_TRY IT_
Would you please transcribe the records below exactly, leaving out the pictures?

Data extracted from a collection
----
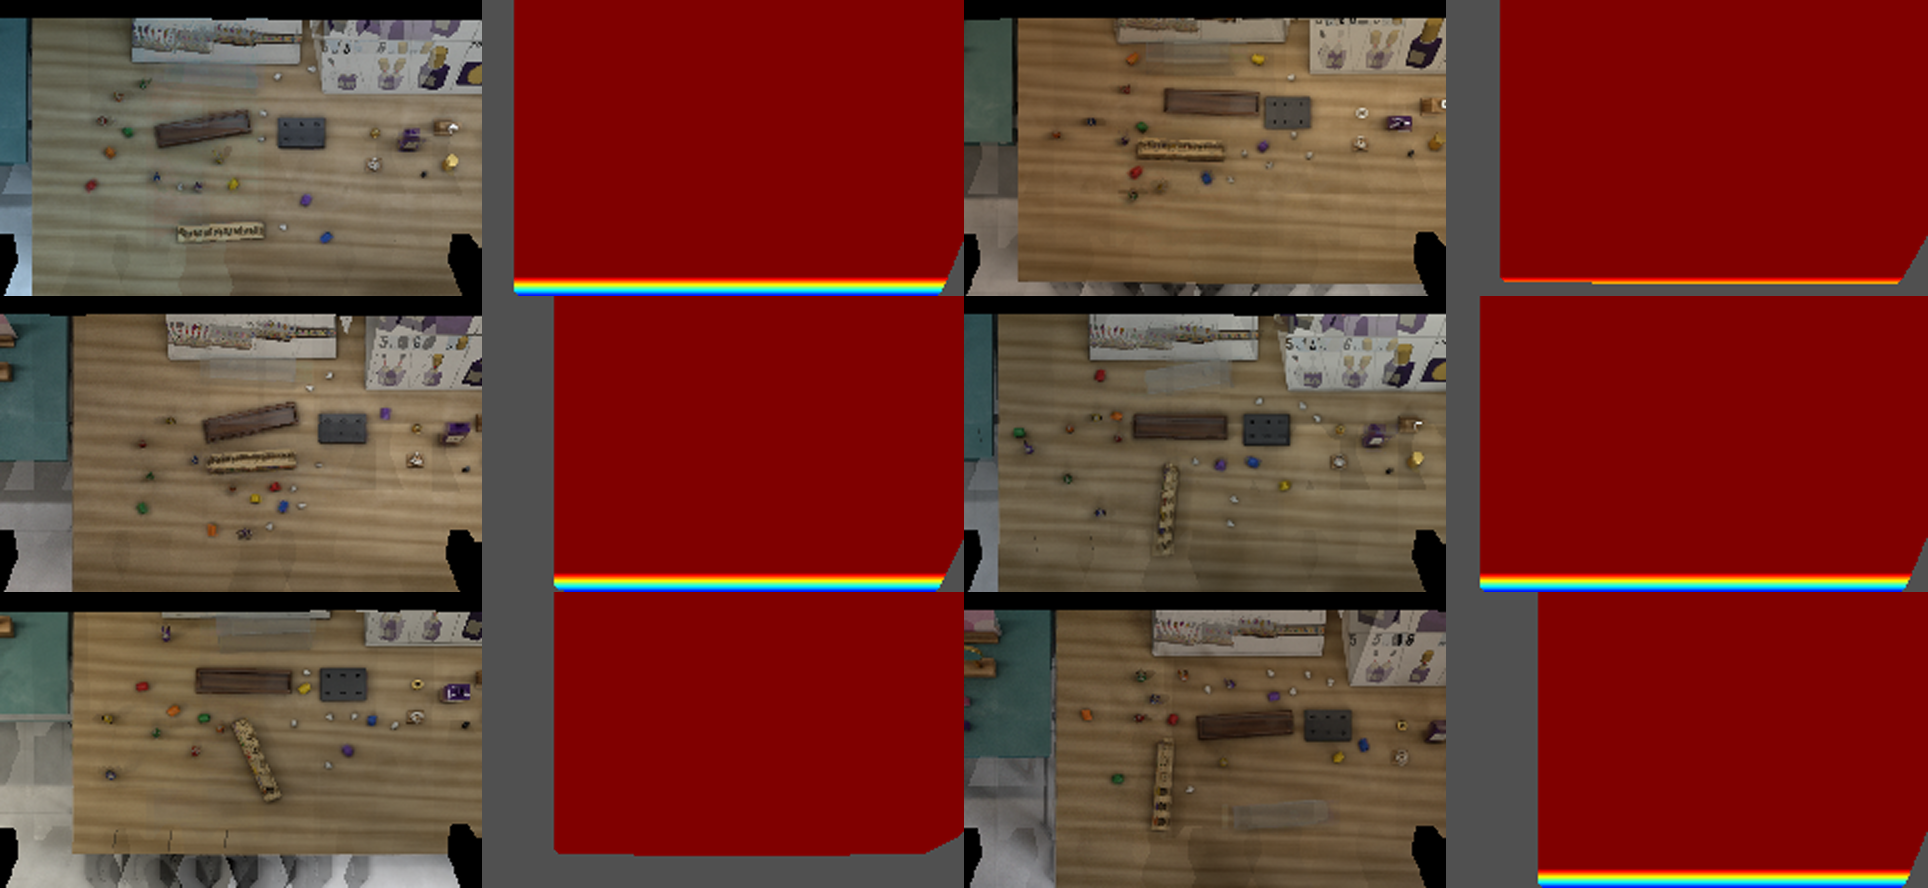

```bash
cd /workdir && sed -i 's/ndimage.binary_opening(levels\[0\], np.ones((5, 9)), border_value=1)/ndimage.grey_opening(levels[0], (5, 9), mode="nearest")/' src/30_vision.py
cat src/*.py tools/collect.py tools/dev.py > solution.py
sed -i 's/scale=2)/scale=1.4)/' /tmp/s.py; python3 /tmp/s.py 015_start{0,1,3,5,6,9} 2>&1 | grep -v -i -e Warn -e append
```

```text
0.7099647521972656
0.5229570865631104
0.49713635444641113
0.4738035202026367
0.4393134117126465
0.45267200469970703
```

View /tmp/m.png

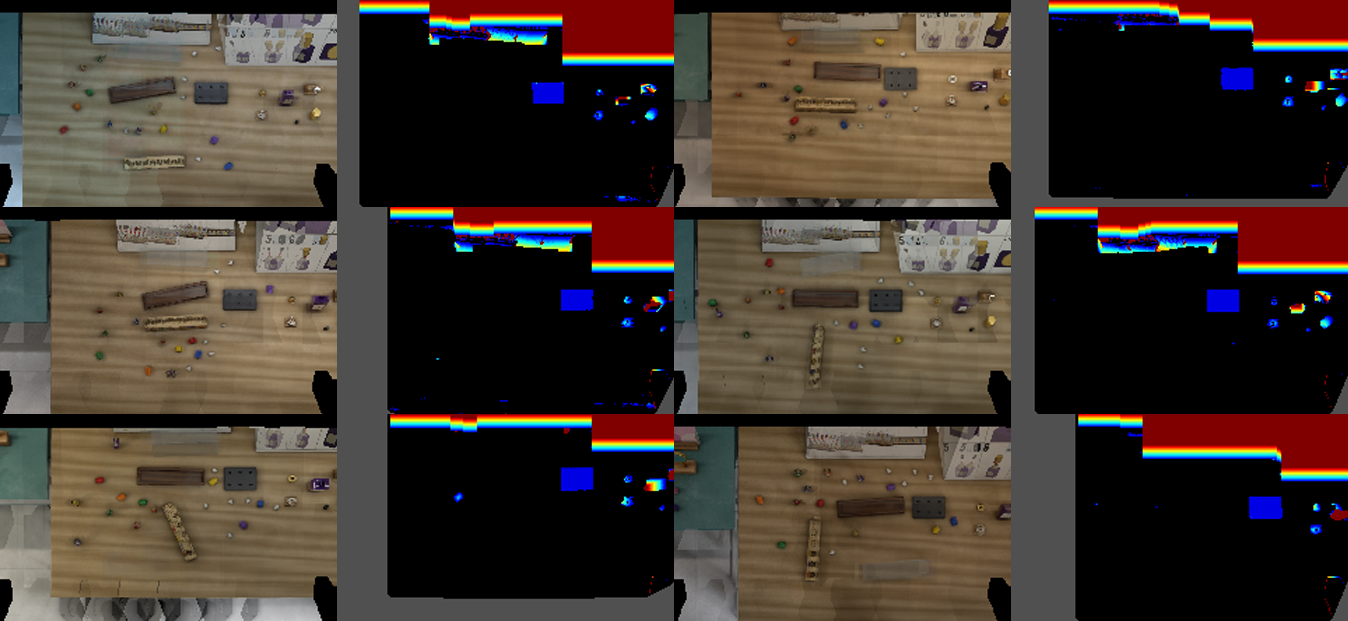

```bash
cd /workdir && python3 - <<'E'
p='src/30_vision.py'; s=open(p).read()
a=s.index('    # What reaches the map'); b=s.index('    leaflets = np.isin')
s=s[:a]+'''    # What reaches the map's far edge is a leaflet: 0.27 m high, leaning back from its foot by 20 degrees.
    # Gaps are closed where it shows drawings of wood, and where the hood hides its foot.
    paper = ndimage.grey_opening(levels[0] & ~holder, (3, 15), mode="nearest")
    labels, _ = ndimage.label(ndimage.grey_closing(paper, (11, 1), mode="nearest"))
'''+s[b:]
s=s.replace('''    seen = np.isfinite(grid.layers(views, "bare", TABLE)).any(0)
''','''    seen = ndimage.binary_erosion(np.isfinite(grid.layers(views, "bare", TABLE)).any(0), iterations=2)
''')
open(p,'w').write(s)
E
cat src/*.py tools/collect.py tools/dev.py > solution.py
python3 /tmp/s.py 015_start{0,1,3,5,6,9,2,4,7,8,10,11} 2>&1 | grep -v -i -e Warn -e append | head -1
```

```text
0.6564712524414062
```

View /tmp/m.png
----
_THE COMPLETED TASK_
```bash
cd /workdir && sed -i 's/ndimage.binary_opening(levels\[0\], np.ones((5, 9)), border_value=1)/ndimage.grey_opening(levels[0], (5, 9), mode="nearest")/' src/30_vision.py
cat src/*.py tools/collect.py tools/dev.py > solution.py
sed -i 's/scale=2)/scale=1.4)/' /tmp/s.py; python3 /tmp/s.py 015_start{0,1,3,5,6,9} 2>&1 | grep -v -i -e Warn -e append
```

```text
0.7099647521972656
0.5229570865631104
0.49713635444641113
0.4738035202026367
0.4393134117126465
0.45267200469970703
```

View /tmp/m.png


```bash
cd /workdir && python3 - <<'E'
p='src/30_vision.py'; s=open(p).read()
a=s.index('    # What reaches the map'); b=s.index('    leaflets = np.isin')
s=s[:a]+'''    # What reaches the map's far edge is a leaflet: 0.27 m high, leaning back from its foot by 20 degrees.
    # Gaps are closed where it shows drawings of wood, and where the hood hides its foot.
    paper = ndimage.grey_opening(levels[0] & ~holder, (3, 15), mode="nearest")
    labels, _ = ndimage.label(ndimage.grey_closing(paper, (11, 1), mode="nearest"))
'''+s[b:]
s=s.replace('''    seen = np.isfinite(grid.layers(views, "bare", TABLE)).any(0)
''','''    seen = ndimage.binary_erosion(np.isfinite(grid.layers(views, "bare", TABLE)).any(0), iterations=2)
''')
open(p,'w').write(s)
E
cat src/*.py tools/collect.py tools/dev.py > solution.py
python3 /tmp/s.py 015_start{0,1,3,5,6,9,2,4,7,8,10,11} 2>&1 | grep -v -i -e Warn -e append | head -1
```

```text
0.6564712524414062
```

View /tmp/m.png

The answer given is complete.